By the end of the year, Washington State may have a regulated cannabis industry generating hundreds of thousands of pounds of pot annually. This leads to a natural dilemma: what to do with the even larger amount of garbage—stems, leaves, root balls, etc.—the industry generates?

One local company hopes to turn much of the state's legal pot leftovers into jet fuel. "We think the whole cannabis industrial waste stream is going to be massive," says Jerauld Bessette from Ballard Biofuel, which distributes plant-based lubricants for industrial machines. The company hopes to position itself as the state's ganja garbageman—just like biofuel companies scrap for used vegetable oil, it hopes to convince legal pot growers to turn over their waste biomass to create biosynthetic paraffinic kerosene, or bio-SPK, which can fuel jet engines.

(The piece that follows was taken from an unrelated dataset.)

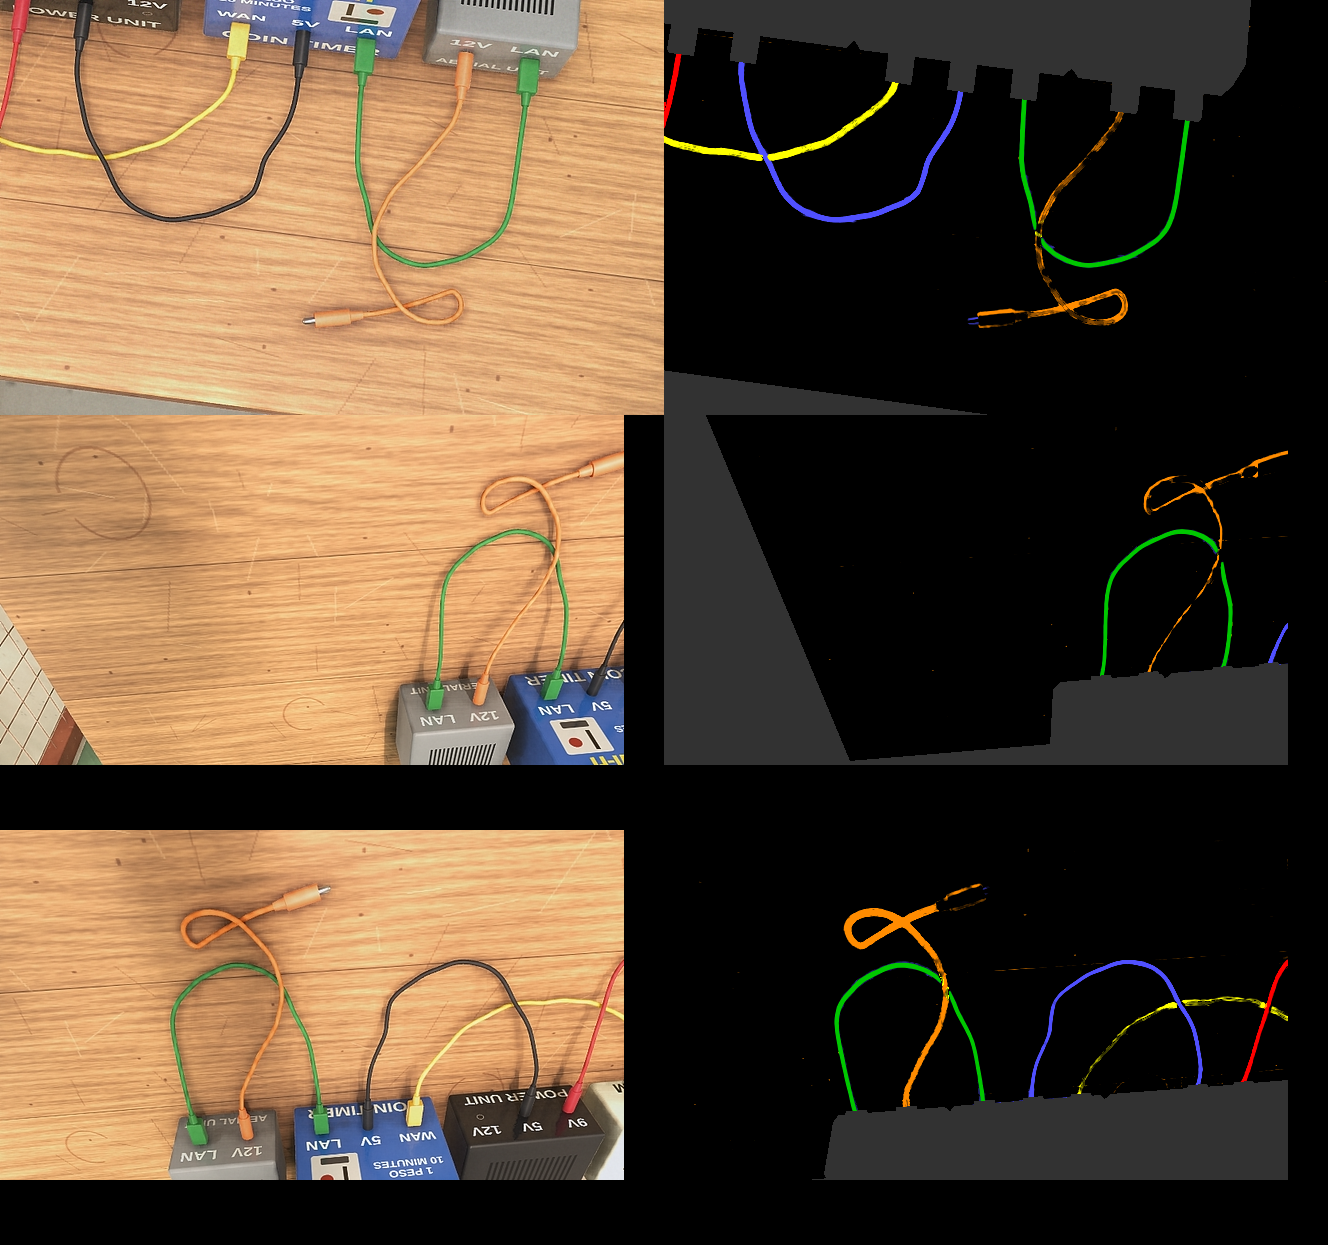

Biofuel is a newcomer to the aviation market, first approved for use in commercial and military jets in 2011 by the American Society for Testing and Materials. Since then, dozens of commercial and demonstration flights have used biofuel mixes. Airlines hope to reduce their carbon emissions by switching to plant-based fuel, which, unlike fossil fuel, sucks up carbon during its growth cycle.

Ballard Biofuel hopes to capitalize on the airline industry's desire to reduce its carbon footprint (and earn carbon-related tax credits). To that end, the company is creating the Washington Cannabis Producers' Co-op, which hopes to secure a pot-processing license later this year. "We expect to have a one-ton demonstration processing plant by August," says Bessette.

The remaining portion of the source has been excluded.